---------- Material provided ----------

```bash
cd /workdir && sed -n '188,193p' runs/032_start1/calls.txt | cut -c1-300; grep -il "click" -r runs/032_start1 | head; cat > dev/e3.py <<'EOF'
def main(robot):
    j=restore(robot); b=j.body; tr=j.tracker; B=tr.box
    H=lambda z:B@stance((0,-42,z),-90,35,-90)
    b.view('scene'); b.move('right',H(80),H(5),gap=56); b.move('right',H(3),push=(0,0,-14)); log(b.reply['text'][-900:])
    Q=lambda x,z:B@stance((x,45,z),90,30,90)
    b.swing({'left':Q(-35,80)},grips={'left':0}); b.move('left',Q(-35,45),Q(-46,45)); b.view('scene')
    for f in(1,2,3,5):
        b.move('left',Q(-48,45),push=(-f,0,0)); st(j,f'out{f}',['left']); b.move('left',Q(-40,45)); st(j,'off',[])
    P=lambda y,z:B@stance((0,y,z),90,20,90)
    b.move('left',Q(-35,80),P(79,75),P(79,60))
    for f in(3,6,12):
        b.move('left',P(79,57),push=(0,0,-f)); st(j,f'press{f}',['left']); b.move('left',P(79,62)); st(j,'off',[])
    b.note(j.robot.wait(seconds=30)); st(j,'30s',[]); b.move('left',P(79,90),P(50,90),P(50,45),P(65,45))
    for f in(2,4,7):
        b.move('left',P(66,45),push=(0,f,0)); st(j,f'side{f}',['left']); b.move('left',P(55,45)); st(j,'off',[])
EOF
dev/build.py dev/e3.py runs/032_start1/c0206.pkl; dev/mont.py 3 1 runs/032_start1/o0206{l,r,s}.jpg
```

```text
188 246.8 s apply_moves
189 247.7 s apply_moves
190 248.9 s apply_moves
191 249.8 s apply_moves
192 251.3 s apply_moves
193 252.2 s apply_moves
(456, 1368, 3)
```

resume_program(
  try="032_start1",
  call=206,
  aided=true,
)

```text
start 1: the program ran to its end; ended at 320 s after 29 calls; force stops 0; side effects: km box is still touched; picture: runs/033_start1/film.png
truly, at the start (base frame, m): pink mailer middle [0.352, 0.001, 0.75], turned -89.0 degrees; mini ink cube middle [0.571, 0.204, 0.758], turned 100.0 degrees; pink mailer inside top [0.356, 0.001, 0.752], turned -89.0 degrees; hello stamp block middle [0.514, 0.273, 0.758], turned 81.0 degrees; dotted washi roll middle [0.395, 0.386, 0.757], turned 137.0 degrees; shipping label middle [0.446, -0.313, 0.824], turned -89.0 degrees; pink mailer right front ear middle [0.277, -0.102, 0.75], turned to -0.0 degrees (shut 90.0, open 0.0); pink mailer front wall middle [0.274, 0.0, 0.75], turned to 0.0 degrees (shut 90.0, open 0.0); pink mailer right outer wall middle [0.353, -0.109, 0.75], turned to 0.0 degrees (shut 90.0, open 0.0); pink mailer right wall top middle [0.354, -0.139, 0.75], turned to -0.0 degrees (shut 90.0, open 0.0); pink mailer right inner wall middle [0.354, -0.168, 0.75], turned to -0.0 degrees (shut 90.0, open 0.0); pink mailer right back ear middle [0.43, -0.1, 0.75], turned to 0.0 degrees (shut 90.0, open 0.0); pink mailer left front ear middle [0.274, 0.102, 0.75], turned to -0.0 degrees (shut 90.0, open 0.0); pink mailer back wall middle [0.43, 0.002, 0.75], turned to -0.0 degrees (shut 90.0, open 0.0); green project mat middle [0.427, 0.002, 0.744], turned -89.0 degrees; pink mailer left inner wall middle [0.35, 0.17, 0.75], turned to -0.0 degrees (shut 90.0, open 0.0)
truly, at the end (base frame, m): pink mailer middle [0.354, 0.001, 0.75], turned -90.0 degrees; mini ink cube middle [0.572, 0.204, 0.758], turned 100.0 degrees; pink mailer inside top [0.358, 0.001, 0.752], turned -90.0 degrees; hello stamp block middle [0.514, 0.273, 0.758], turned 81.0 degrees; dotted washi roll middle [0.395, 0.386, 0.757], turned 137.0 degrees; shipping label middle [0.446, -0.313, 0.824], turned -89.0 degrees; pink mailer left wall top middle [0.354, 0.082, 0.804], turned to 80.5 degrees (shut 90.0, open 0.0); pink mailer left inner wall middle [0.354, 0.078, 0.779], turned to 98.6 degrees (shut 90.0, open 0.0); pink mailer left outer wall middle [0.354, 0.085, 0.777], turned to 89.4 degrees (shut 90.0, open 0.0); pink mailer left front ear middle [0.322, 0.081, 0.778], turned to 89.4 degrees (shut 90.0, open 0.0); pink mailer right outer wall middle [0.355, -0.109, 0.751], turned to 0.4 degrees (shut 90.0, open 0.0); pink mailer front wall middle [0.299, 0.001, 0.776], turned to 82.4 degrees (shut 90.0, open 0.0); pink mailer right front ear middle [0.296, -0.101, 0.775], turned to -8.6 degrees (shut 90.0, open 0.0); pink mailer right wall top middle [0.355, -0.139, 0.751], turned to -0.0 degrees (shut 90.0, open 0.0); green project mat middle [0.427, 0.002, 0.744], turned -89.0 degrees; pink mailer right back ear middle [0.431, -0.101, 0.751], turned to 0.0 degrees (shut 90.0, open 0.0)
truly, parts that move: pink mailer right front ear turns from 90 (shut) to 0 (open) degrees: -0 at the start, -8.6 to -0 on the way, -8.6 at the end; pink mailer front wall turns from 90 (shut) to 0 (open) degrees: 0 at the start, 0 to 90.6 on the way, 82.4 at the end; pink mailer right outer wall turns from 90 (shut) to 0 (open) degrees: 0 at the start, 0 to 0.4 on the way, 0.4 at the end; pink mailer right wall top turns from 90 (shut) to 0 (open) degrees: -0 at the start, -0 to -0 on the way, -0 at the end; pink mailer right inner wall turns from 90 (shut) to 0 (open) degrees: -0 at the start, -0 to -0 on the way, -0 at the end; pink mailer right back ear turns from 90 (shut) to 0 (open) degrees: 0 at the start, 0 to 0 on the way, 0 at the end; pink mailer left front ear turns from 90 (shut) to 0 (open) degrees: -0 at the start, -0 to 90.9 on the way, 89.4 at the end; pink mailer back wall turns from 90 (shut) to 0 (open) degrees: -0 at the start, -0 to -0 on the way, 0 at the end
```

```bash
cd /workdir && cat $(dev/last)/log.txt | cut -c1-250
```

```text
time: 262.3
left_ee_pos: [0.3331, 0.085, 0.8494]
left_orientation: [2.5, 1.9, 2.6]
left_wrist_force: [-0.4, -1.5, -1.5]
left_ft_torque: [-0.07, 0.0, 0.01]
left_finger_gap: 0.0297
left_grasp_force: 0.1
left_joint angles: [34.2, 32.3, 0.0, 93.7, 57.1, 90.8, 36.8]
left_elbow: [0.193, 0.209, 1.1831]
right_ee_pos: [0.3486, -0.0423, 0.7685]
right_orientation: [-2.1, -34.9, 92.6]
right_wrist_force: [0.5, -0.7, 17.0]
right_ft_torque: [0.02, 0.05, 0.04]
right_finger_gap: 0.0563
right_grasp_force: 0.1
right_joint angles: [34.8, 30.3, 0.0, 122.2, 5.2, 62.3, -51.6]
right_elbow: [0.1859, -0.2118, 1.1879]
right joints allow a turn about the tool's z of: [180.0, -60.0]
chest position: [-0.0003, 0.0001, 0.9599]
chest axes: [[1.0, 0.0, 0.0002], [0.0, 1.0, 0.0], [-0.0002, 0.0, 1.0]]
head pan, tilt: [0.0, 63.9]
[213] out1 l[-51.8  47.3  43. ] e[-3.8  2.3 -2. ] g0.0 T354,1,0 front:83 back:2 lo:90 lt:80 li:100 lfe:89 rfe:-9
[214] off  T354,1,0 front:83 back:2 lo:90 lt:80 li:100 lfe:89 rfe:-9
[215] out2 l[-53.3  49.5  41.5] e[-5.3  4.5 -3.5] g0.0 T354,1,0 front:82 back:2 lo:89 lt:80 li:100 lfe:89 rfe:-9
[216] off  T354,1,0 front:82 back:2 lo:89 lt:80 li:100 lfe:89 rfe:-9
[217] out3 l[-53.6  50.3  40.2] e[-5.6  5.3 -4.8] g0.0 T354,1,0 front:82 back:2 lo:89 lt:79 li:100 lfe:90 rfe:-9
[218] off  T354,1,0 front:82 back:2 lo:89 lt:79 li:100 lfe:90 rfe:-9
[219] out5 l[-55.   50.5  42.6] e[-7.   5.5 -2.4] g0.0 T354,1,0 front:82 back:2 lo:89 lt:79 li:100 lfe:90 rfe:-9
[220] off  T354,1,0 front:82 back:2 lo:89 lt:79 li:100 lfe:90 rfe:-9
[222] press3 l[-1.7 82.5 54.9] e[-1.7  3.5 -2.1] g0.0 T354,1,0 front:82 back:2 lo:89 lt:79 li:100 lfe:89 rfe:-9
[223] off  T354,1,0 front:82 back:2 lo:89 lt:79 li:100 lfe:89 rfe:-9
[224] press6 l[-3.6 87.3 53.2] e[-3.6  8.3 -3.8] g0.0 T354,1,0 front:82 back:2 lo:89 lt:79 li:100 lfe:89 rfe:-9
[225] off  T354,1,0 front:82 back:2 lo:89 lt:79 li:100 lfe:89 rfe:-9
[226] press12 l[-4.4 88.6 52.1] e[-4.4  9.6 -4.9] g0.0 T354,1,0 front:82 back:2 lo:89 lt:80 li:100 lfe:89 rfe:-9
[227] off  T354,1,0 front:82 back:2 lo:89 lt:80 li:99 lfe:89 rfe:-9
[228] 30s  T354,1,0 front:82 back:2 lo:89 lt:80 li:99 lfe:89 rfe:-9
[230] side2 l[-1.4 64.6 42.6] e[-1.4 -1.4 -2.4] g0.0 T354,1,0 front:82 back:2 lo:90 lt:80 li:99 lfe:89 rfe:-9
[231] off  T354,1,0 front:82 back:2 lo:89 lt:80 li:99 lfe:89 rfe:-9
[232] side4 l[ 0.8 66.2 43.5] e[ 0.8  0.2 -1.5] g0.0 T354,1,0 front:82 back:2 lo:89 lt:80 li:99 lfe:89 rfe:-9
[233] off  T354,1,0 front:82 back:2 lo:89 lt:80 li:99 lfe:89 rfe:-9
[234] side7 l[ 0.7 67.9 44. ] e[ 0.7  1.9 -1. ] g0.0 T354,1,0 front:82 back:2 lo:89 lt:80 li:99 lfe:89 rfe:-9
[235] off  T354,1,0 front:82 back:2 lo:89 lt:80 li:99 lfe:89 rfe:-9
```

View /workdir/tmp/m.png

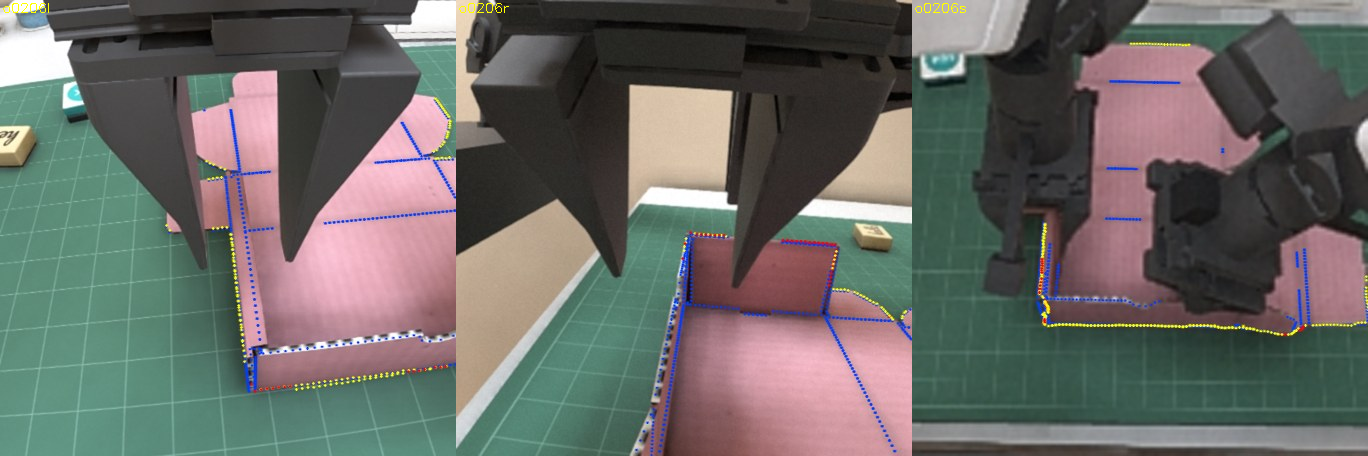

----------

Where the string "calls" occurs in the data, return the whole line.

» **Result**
cd /workdir && sed -n '188,193p' runs/032_start1/calls.txt | cut -c1-300; grep -il "click" -r runs/032_start1 | head; cat > dev/e3.py <<'EOF'
start 1: the program ran to its end; ended at 320 s after 29 calls; force stops 0; side effects: km box is still touched; picture: runs/033_start1/film.png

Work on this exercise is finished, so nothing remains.